FXStreet data showed gold prices in India held steady, remaining broadly unchanged during Friday trading sessions

    by VT Markets
    /
    Apr 3, 2026

    Gold prices were broadly unchanged in India on Friday, based on FXStreet data. Gold was priced at INR 14,120.49 per gram, the same as Thursday.

    Gold was also steady at INR 164,698.70 per tola, unchanged from a day earlier. Other listed prices were INR 141,204.90 for 10 grams and INR 439,196.70 per troy ounce.

    How Prices Are Estimated

    FXStreet estimates Indian gold prices by converting international prices using the USD/INR exchange rate and local units. Prices are updated daily using market rates at the time of publication, and local prices may differ slightly.

    Central banks are the largest holders of gold. They added 1,136 tonnes worth around $70 billion to reserves in 2022, the highest annual purchase since records began.

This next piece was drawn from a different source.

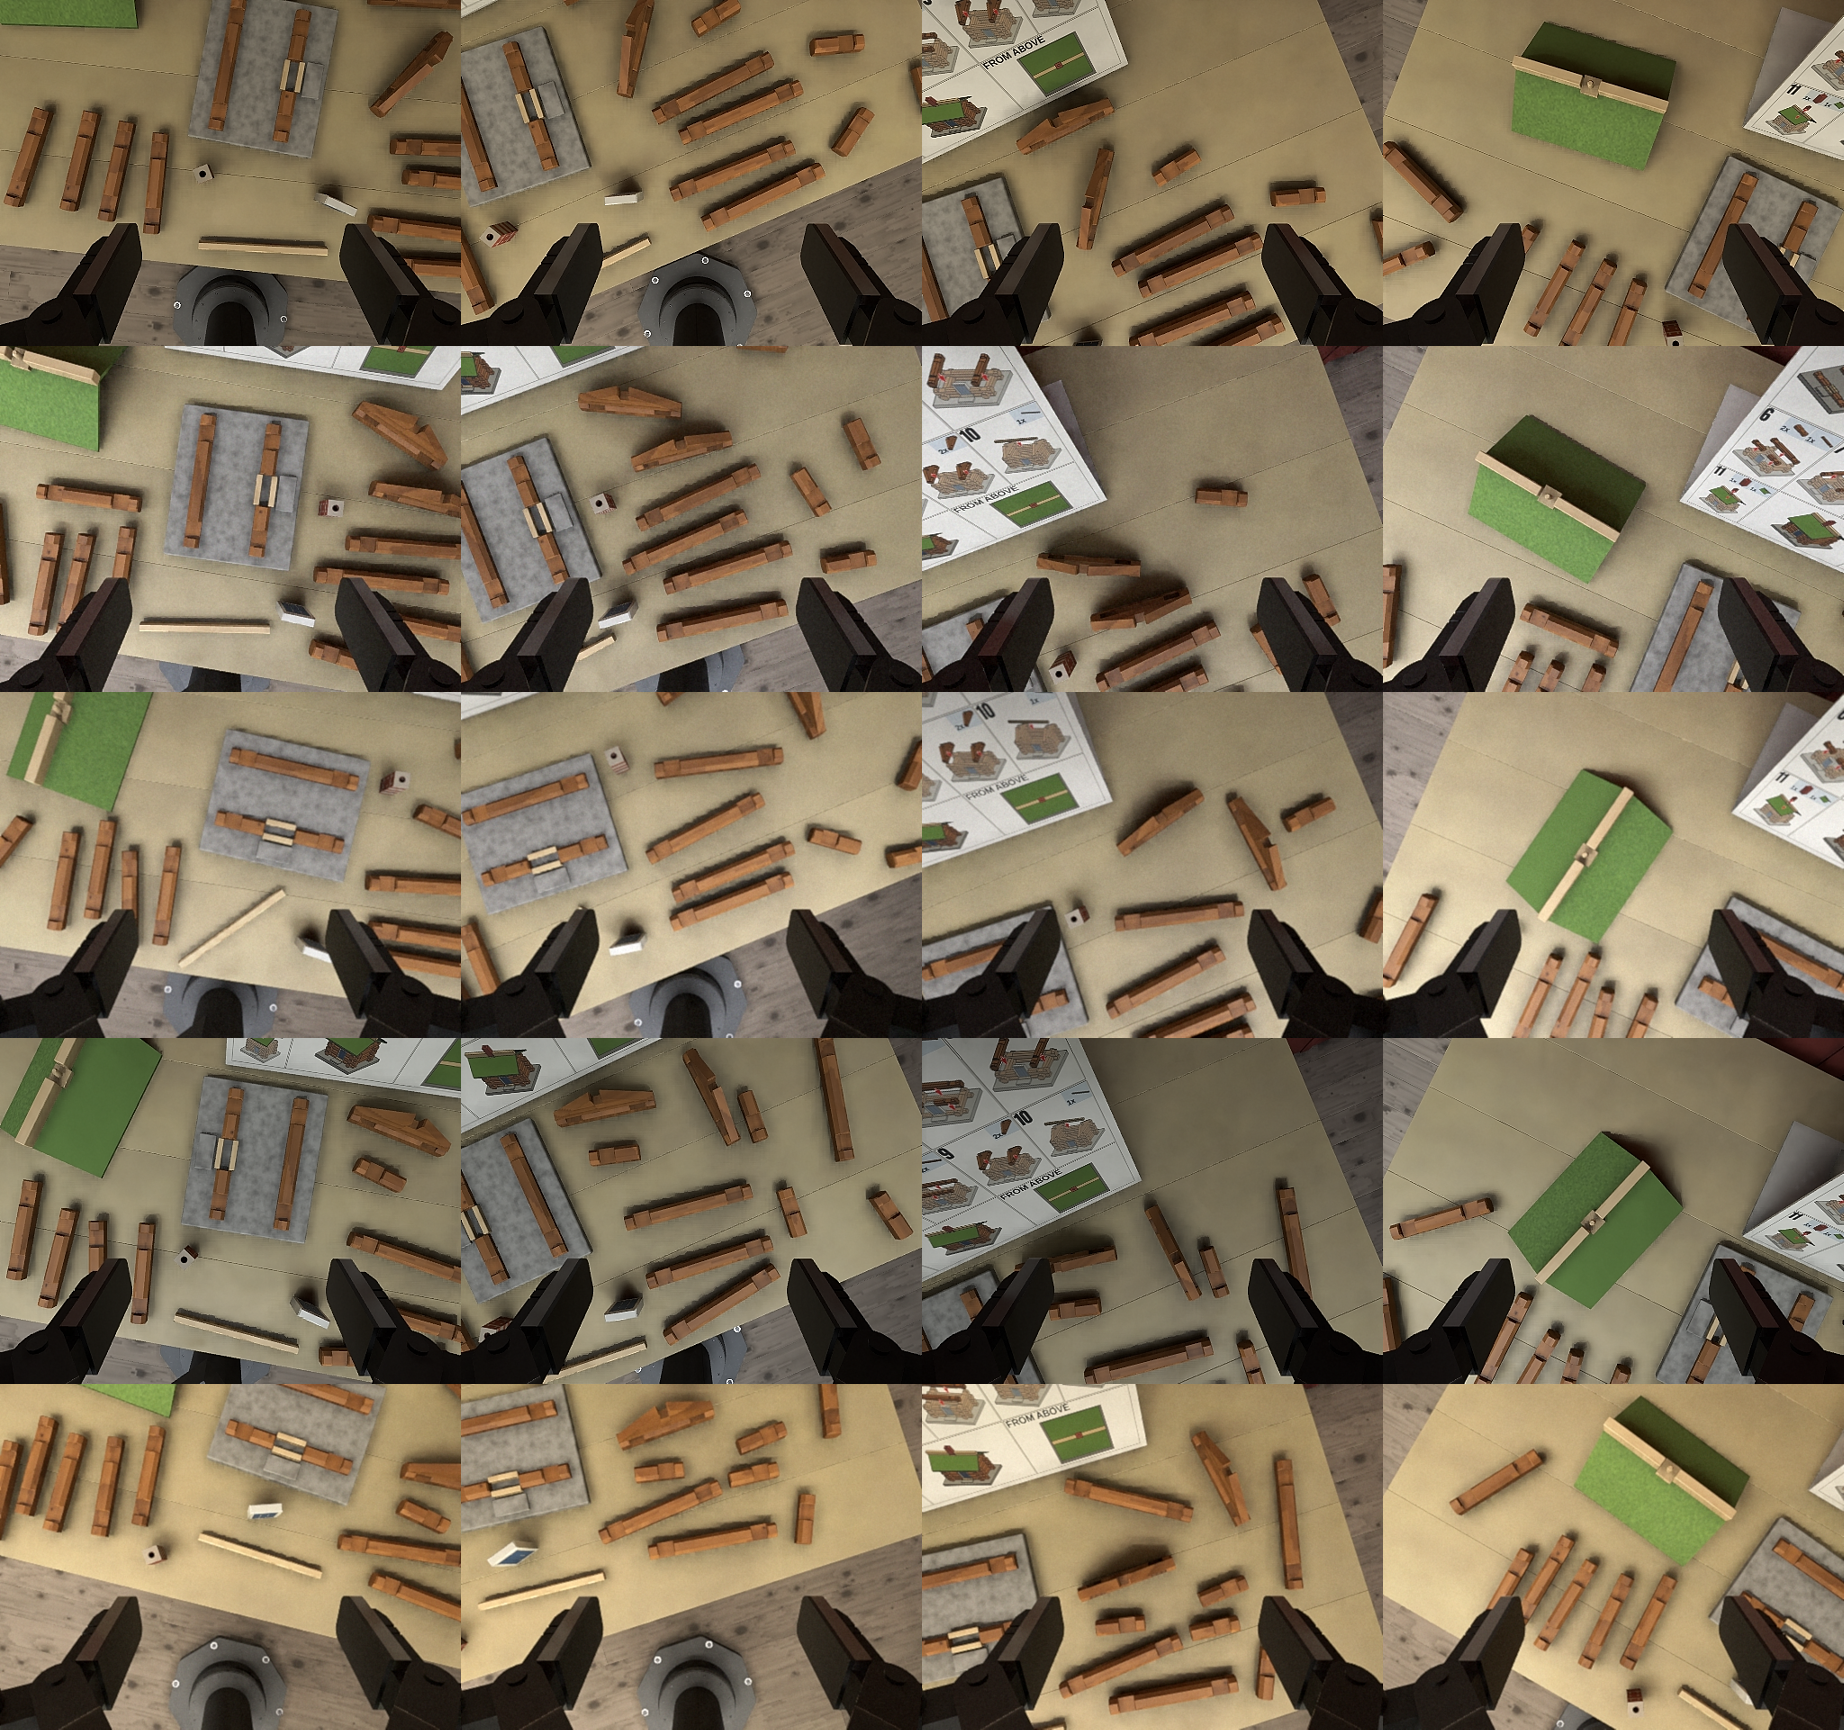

    Gold is typically inversely correlated with the US Dollar and US Treasuries. It can also move opposite to risk assets, and is influenced by factors such as geopolitical events, recession fears, and interest rates.

    Gold prices often respond to moves in the US Dollar because gold is priced in dollars (XAU/USD). The post states an automation tool was used to create the content.

    Key Drivers To Watch

    Given the current stability in gold prices, we see this as a potential calm before a significant move in the coming weeks. The primary drivers for gold, like US interest rate policy and geopolitical tensions, remain critical factors to watch. These elements suggest that the current price level might be a base for future volatility.

    We should pay close attention to the US Federal Reserve’s actions, as lower interest rates typically boost gold’s appeal. Looking back, inflation cooled significantly throughout 2025, with the annual CPI rate falling to 2.3% by year-end, which has fueled market expectations for rate cuts this quarter. Derivative traders should note that the CME FedWatch Tool now indicates a greater than 70% probability of a rate cut by the mid-year meeting.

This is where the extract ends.